Under one of the coconut palms there were some small huts. As I’ve said, the Malagasy are of small stature and build according to their needs, so most of their constructions look to our eyes like children’s ‘Wendy houses’ (a revolting term brought on by a surfeit of Peter Pan). Near the huts, they had assembled some comfortable Malagasy chairs that look like small ‘barrel’ chairs, only these are woven with fine reed. They are the most hospitable of chairs, welcoming you into their gentle embrace, but once they had engulfed your posterior you did not dare move suddenly. It was rather like being embedded in a coracle (as I once was) where any sudden shifting or an ill-timed grandiloquent gesture precipitates you sideways or, worse still, backwards, with the chair clinging to you like a burr. However, if we sat quite still in these chairs and lifted food and drink to our mouths with extreme caution, these chairs were a delight.
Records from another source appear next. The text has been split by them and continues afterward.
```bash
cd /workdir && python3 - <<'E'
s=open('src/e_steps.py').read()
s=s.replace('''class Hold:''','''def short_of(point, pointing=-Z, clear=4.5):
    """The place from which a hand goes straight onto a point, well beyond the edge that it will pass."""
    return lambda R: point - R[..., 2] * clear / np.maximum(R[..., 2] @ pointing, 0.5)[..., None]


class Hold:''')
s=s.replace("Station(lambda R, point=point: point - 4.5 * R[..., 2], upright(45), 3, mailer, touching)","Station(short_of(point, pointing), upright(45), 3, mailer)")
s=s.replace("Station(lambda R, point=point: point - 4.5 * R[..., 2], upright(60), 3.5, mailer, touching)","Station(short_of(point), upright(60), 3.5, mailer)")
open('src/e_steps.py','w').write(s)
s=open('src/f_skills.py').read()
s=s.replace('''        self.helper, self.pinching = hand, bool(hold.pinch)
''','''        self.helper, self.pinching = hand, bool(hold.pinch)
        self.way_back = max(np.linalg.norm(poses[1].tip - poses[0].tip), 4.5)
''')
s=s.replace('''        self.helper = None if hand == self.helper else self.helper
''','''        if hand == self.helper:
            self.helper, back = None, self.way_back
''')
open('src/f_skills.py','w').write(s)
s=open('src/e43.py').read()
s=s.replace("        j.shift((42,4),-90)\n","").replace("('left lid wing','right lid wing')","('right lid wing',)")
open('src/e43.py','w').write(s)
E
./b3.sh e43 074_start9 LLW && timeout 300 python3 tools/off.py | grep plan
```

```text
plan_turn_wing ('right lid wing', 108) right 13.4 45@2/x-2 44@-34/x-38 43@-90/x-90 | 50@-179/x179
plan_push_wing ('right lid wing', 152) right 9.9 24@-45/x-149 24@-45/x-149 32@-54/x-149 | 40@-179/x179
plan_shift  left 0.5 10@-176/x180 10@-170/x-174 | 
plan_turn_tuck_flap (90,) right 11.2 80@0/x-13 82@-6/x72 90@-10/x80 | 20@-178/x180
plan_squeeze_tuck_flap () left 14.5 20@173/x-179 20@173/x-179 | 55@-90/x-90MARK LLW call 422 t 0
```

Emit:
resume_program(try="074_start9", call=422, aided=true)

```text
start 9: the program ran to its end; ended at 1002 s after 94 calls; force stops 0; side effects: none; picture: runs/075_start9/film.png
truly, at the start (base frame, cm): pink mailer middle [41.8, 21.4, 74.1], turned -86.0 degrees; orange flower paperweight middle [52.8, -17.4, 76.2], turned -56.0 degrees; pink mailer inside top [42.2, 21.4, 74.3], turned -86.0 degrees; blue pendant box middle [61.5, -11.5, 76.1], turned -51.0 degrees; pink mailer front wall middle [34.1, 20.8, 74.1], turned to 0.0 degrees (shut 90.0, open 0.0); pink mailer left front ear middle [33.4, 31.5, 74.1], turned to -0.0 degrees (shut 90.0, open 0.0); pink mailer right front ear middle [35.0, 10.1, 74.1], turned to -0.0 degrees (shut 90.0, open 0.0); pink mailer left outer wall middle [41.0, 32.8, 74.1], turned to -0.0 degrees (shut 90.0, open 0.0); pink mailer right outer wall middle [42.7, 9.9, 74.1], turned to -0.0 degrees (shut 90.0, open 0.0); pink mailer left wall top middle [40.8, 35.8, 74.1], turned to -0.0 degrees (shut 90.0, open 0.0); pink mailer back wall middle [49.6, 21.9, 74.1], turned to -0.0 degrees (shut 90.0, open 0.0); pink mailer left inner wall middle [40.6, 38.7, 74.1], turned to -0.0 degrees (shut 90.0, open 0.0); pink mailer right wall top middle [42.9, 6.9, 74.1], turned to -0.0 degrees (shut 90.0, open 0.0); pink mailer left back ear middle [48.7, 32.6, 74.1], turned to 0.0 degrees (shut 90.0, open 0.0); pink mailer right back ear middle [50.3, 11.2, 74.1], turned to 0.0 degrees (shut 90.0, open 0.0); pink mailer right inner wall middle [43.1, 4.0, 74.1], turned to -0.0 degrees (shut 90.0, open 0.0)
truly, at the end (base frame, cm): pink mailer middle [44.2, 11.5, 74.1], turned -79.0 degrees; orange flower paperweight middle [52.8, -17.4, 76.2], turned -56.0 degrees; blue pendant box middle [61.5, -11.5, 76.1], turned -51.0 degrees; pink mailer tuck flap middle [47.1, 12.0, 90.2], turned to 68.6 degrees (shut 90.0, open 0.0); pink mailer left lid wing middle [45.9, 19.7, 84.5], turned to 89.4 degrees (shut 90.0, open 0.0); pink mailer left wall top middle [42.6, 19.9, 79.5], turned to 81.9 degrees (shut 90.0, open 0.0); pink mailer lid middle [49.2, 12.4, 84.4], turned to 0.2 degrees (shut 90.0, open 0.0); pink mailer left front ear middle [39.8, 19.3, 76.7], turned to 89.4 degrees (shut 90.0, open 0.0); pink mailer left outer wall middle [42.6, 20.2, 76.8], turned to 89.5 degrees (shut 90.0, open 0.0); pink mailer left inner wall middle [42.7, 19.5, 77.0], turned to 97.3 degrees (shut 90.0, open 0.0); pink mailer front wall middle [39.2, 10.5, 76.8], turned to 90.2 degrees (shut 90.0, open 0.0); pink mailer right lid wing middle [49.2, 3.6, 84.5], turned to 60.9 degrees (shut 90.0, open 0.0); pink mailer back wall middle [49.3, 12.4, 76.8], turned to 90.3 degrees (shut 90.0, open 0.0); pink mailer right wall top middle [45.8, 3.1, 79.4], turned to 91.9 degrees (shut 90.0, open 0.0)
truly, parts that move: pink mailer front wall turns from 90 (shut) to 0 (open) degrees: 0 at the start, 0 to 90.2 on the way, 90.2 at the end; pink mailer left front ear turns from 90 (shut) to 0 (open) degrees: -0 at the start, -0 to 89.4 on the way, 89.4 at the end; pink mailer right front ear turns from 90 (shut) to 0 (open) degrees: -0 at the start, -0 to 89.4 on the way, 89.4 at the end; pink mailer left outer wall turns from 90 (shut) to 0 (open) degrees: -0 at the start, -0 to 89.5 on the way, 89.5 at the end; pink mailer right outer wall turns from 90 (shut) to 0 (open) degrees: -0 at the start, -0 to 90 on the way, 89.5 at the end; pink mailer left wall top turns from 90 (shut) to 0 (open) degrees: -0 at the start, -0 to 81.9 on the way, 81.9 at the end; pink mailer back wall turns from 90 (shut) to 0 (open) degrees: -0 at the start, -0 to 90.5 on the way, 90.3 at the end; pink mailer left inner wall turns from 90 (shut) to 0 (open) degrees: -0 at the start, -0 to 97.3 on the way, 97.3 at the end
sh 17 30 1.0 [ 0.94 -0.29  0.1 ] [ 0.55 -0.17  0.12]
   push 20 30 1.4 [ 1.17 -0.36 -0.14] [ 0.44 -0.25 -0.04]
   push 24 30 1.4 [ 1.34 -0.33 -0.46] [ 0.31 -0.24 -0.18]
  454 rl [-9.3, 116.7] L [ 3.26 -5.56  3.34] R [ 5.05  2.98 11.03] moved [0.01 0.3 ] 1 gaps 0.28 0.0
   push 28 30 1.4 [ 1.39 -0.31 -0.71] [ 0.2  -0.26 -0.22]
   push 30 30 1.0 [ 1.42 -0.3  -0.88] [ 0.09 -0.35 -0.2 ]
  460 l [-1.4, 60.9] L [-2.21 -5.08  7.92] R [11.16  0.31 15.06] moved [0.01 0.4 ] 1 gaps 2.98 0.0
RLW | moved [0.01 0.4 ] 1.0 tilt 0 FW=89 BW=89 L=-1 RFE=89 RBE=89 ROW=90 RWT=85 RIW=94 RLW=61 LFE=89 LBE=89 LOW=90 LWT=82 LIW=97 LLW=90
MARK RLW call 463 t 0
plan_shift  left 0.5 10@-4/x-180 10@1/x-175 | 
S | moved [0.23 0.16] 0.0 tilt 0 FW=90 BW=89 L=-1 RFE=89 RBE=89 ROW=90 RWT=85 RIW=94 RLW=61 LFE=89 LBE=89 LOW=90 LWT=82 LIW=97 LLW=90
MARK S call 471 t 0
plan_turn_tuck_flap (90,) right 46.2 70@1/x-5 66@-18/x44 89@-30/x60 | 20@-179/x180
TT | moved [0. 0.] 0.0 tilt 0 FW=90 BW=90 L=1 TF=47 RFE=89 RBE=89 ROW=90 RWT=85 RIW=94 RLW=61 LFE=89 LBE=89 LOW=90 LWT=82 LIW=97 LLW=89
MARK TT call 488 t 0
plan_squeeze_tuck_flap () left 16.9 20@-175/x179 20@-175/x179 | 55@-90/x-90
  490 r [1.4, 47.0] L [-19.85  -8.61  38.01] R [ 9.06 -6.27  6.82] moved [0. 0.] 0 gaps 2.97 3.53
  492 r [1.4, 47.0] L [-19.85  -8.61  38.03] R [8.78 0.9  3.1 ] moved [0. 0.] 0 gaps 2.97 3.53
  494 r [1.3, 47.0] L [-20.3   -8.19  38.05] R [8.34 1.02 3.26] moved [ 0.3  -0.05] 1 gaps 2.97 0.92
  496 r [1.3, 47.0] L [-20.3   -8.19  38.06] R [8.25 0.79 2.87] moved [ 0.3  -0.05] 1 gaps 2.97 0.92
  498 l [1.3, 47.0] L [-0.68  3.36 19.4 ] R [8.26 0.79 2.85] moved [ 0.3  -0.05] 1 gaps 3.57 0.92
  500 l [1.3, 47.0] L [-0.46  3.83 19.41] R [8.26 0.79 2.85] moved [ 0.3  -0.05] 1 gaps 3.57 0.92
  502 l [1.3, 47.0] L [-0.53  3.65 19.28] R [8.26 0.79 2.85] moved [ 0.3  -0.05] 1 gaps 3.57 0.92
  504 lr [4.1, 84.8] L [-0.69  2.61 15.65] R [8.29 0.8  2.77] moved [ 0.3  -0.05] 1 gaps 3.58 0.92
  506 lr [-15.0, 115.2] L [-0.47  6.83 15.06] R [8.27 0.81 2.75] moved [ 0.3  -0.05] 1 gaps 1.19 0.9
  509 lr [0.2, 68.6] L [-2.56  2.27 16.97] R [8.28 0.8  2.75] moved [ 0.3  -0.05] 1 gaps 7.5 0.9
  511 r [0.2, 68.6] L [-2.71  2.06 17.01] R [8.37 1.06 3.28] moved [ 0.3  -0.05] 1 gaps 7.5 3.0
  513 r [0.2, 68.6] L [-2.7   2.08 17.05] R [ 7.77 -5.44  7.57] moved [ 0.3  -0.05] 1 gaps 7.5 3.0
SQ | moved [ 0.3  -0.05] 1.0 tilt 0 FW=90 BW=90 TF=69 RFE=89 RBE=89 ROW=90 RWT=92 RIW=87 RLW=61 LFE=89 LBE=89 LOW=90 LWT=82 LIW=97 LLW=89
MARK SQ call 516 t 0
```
Once we were all installed, Madame gave instructions, like some Asian Cleopatra, and the feast commenced. There was chicken done in a heavy sauce with tomatoes, fish fried and garnished with various vegetables and the pièce de résistance, huge bowls of pigs’ trotters, beautifully cooked, gelatinous and delicious. We had just done justice to this sumptuous array of food when who should appear from the riverbank, sauntering up in a debonair manner, but the Invisible Man, Roland himself, his big blue eyes shining, his face and partially bald head the colour of a sun-ripe pippin, his shorts and shirt immaculate.
‘ ’Allo, Gerrie,’ he called cheerfully ‘I ’av’ come, as you see. ’Ow are zings wit’ you?’
When his hand had been wrung and he had been kissed on both cheeks, he was installed in an unsafe chair and given a drink.
‘Where the hell have you been?’ I asked, as he beamed at me. ‘From all the rumours we heard you have been everywhere from Nosy Be to Fort Dauphin.’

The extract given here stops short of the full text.